Paleontologists from the American Museum of Natural History, the Instituto Argentino de Nivología, Glaciología y Ciencias Ambientales and CONICET investigated how Thylacosmilus atrox, an extinct, carnivorous sparassodont famously called the ‘sabertooth marsupial,’ could hunt effectively despite having wide-set eyes, like a cow or a horse.
Vision is part of a complex neurobehavioral sensory system that is critically important in most terrestrial vertebrates.
Among mammals, primates and most predators have visual systems evolutionarily designed for stereoscopy, or the perception of depth.
This also applies to the sparassodonts — an extinct group of hypercarnivorous, non-marsupial metatherians that lived in South America through most of the Cenozoic until their extinction in the mid-Pliocene — with one exception: Thylacosmilus atrox.
Famously called the ‘sabertooth marsupial,’ the ancient predator was around half the size (average body mass 117 kg) of the saber-toothed cat Smilodon fatalis, which was lion-sized or larger (245 kg).
Its eye sockets, or orbits, were positioned like those of an ungulate, with orbits that face mostly laterally.

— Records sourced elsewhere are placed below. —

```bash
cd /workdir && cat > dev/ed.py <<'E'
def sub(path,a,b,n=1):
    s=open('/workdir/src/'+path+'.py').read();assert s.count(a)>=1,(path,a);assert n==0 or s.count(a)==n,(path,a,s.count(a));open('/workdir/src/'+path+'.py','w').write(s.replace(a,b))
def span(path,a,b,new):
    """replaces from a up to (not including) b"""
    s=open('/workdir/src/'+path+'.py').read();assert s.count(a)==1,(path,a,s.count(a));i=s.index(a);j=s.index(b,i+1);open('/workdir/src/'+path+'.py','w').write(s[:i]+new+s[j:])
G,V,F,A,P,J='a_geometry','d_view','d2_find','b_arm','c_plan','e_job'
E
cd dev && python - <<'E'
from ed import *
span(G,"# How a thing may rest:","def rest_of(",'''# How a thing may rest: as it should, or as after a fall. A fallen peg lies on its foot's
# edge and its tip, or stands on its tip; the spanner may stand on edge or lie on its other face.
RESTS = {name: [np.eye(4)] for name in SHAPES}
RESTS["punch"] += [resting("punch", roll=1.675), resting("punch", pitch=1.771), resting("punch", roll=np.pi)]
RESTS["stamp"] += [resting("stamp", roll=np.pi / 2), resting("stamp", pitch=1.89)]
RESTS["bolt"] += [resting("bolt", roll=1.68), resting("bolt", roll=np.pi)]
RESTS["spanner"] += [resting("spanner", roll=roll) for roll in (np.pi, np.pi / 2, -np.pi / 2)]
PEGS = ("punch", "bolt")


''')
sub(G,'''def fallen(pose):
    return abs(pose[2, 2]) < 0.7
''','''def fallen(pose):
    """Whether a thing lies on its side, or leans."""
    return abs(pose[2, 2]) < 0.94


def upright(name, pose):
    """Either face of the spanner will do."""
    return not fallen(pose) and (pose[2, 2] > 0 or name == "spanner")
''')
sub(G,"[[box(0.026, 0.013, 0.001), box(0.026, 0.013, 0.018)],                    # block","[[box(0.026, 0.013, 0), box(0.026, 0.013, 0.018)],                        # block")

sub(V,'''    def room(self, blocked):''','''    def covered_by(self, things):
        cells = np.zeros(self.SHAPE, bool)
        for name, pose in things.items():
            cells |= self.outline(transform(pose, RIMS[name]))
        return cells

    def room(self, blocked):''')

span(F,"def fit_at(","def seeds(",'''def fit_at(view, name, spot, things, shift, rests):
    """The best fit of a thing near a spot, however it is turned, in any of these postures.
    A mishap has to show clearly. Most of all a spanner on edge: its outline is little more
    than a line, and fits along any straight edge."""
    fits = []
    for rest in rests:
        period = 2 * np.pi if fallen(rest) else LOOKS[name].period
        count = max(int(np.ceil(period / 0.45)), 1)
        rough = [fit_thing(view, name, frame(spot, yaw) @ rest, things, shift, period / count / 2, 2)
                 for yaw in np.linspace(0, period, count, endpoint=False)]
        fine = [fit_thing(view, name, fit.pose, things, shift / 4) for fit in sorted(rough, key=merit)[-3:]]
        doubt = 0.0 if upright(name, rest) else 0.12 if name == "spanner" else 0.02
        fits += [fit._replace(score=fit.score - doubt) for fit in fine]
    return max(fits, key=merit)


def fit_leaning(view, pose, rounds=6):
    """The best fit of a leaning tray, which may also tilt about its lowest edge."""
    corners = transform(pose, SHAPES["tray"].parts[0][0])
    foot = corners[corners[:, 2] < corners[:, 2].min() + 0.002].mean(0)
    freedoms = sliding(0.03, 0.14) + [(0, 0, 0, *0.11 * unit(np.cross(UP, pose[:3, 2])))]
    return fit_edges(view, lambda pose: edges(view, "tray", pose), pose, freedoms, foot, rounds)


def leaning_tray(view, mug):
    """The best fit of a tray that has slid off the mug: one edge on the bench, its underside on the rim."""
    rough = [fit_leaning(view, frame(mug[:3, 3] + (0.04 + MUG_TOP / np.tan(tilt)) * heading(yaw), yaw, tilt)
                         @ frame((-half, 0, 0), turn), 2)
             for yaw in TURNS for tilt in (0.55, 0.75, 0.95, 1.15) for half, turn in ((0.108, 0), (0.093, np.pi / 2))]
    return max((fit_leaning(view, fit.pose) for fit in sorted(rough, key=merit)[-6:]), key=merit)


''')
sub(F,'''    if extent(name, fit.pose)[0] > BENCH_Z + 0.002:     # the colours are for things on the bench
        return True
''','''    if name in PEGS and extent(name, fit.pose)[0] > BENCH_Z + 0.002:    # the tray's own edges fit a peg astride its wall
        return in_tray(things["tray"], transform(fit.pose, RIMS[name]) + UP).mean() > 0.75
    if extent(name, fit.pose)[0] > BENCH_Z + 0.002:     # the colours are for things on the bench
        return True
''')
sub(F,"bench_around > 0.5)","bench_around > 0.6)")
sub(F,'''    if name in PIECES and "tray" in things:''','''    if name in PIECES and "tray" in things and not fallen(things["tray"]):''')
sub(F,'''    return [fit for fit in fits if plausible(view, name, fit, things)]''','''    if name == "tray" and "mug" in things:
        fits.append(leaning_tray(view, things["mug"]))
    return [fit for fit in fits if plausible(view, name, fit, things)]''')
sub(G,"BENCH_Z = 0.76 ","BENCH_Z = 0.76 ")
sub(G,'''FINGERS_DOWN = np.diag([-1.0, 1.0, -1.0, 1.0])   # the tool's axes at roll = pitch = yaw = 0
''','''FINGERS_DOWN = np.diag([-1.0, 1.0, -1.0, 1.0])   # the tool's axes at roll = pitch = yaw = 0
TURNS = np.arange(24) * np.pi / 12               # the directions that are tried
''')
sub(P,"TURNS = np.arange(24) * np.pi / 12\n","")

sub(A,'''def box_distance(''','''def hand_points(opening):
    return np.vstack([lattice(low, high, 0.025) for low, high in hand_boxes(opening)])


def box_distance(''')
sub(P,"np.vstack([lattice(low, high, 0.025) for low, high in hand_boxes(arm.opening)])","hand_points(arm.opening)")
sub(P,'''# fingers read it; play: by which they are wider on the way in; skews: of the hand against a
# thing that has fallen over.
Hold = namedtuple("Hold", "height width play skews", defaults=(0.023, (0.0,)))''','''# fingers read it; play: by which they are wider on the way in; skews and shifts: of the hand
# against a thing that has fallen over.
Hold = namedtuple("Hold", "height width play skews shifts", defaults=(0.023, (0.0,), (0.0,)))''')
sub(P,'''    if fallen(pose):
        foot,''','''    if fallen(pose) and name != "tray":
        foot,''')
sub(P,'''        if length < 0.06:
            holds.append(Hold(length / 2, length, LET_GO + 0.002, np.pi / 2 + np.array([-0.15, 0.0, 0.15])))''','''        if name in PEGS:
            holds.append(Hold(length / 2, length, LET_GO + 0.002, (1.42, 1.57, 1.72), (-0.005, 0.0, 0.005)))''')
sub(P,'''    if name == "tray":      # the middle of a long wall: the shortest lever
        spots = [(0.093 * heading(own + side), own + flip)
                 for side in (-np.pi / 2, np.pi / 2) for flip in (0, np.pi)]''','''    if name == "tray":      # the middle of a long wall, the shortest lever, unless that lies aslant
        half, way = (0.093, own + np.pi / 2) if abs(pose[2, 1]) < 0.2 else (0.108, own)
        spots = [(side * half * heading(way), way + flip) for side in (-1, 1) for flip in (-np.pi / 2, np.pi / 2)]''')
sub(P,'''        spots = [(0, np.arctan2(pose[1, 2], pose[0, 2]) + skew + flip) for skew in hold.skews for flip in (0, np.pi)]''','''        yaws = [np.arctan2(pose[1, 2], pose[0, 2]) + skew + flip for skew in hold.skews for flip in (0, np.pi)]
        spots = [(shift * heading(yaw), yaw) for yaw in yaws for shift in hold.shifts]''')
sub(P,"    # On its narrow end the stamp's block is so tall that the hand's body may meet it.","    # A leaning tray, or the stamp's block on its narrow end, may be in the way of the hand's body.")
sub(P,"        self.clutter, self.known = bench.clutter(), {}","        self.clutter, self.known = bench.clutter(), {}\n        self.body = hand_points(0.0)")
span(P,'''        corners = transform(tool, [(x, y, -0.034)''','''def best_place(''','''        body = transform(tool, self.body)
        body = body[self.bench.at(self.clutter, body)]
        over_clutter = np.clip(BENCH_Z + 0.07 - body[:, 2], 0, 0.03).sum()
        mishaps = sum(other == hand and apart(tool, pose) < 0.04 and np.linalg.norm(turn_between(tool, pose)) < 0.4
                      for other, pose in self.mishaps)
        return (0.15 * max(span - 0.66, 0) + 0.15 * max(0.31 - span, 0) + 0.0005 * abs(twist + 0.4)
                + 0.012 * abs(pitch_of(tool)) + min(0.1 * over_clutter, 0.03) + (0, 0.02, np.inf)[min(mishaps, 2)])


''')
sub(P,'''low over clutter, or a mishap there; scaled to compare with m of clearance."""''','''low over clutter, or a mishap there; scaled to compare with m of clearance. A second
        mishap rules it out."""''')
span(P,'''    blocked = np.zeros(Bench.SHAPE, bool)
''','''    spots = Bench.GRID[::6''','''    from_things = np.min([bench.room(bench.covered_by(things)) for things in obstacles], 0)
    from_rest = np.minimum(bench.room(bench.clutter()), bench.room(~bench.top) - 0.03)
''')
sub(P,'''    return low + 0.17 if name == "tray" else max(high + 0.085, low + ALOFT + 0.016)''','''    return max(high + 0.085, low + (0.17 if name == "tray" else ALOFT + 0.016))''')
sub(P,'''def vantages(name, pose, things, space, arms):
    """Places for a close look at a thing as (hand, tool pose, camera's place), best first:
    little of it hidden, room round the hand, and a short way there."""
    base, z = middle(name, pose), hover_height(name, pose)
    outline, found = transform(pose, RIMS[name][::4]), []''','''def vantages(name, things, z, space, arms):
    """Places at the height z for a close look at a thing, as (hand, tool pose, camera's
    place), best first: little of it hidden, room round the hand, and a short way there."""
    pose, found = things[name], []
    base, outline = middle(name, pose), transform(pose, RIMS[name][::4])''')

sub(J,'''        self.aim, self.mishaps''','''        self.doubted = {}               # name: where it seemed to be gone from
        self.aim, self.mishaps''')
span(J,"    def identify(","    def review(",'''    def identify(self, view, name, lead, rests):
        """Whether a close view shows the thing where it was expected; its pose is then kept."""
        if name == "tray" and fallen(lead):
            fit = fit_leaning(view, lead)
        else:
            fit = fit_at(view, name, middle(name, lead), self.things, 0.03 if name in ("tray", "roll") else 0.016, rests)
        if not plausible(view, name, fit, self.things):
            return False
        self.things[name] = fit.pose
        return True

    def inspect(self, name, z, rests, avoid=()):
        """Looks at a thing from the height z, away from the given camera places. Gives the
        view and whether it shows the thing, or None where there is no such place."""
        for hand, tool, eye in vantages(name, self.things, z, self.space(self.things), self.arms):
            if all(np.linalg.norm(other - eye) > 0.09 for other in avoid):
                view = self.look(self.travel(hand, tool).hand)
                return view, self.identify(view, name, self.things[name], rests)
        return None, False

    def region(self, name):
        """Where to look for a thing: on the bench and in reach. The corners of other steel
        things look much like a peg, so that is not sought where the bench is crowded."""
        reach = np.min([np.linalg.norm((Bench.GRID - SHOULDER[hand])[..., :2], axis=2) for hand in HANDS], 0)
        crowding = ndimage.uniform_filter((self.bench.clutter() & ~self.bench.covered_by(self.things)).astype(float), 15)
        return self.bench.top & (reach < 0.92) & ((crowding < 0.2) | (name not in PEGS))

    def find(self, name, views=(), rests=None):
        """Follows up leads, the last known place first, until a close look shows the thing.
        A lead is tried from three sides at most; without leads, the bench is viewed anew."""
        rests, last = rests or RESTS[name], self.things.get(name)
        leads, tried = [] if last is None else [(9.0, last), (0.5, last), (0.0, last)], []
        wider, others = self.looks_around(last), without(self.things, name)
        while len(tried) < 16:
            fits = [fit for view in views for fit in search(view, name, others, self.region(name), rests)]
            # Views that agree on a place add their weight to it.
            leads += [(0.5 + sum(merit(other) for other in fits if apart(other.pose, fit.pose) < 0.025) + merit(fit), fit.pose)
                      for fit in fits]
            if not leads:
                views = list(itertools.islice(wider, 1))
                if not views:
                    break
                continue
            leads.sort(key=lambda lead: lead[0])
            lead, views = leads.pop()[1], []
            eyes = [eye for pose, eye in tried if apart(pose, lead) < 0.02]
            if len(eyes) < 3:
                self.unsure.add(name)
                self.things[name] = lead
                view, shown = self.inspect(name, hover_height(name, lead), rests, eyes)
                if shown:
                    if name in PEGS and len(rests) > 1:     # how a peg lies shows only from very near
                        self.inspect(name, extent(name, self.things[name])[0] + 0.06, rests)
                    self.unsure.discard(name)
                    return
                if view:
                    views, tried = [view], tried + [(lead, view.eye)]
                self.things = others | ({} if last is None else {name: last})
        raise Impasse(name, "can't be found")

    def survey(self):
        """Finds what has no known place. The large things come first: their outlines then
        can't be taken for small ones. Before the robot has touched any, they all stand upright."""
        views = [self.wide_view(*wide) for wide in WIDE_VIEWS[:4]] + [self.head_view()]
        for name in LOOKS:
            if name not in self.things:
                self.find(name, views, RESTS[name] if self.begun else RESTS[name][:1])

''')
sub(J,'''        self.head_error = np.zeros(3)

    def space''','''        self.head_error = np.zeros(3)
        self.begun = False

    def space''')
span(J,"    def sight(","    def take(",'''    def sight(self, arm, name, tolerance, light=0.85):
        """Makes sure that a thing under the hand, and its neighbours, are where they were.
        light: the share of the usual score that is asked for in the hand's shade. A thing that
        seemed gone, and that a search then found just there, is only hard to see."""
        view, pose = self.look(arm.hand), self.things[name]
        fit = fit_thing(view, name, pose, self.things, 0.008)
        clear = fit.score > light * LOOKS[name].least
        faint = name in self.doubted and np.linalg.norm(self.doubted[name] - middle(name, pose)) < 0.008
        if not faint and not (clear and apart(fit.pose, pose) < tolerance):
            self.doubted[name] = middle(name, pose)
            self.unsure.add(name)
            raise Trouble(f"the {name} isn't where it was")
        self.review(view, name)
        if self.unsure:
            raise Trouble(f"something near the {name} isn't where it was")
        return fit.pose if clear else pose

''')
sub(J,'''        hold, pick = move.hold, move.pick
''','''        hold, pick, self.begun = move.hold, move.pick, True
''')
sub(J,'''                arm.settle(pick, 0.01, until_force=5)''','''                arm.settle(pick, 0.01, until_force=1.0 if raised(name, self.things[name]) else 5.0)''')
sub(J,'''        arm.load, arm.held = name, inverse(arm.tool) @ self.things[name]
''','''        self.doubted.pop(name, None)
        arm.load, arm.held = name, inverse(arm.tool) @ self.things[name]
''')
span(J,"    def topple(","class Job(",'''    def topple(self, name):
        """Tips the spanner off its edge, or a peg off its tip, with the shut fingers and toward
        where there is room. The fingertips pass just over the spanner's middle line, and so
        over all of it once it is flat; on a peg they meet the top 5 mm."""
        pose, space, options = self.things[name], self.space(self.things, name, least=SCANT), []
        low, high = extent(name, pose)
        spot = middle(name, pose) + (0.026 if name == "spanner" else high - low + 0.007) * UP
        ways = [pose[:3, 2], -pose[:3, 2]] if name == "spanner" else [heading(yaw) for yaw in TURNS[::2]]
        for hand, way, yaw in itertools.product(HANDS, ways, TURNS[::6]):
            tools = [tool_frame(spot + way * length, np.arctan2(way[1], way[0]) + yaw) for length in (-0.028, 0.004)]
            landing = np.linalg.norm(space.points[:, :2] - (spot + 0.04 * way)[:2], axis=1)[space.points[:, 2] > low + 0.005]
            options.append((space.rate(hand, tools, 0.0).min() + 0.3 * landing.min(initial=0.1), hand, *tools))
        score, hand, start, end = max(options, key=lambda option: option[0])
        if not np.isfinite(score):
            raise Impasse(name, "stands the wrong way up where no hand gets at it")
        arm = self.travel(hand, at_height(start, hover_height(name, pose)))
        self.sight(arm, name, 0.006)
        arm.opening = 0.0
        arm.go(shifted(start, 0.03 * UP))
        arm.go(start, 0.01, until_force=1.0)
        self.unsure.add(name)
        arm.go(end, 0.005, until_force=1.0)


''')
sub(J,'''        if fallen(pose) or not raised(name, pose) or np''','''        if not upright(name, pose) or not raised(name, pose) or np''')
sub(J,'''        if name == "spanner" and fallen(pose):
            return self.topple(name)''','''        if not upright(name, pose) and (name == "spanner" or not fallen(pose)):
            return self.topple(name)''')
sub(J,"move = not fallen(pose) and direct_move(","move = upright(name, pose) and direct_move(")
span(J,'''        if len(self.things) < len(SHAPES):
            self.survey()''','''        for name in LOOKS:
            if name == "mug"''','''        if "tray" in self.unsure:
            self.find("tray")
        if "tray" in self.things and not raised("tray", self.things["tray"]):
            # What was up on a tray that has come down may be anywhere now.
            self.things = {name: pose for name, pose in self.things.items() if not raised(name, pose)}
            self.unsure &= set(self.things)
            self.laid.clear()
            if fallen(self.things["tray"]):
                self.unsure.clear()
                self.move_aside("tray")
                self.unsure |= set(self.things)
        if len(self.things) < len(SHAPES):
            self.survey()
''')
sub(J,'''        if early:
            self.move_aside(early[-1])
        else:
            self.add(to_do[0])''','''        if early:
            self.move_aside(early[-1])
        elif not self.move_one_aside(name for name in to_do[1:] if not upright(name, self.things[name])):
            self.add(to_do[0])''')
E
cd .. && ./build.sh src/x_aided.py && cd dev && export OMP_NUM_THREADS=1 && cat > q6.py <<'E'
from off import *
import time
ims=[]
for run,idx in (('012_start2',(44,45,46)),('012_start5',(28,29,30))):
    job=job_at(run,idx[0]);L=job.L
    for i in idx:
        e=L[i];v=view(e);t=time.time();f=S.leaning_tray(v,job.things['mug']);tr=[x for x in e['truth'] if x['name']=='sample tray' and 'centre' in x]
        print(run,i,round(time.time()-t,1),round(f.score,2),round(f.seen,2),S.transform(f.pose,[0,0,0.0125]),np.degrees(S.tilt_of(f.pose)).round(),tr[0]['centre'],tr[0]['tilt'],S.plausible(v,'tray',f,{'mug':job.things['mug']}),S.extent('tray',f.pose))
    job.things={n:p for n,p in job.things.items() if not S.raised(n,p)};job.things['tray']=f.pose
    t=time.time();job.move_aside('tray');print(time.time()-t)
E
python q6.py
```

In this situation, the visual fields do not overlap sufficiently for the brain to integrate them in 3D.
Why would a hypercarnivore evolve such a peculiar adaptation? Paleotologist Charlène Gaillard and colleagues set out to look for an explanation.
“You can’t understand cranial organization in Thylacosmilus atrox without first confronting those enormous canines,” Gaillard said.
“They weren’t just large; they were ever-growing, to such an extent that the roots of the canines continued over the tops of their skulls.”
“This had consequences, one of which was that no room was available for the orbits in the usual carnivore position on the front of the face.”
The study authors used CT scanning and 3D virtual reconstructions to assess orbital organization in a number of fossil and modern mammals.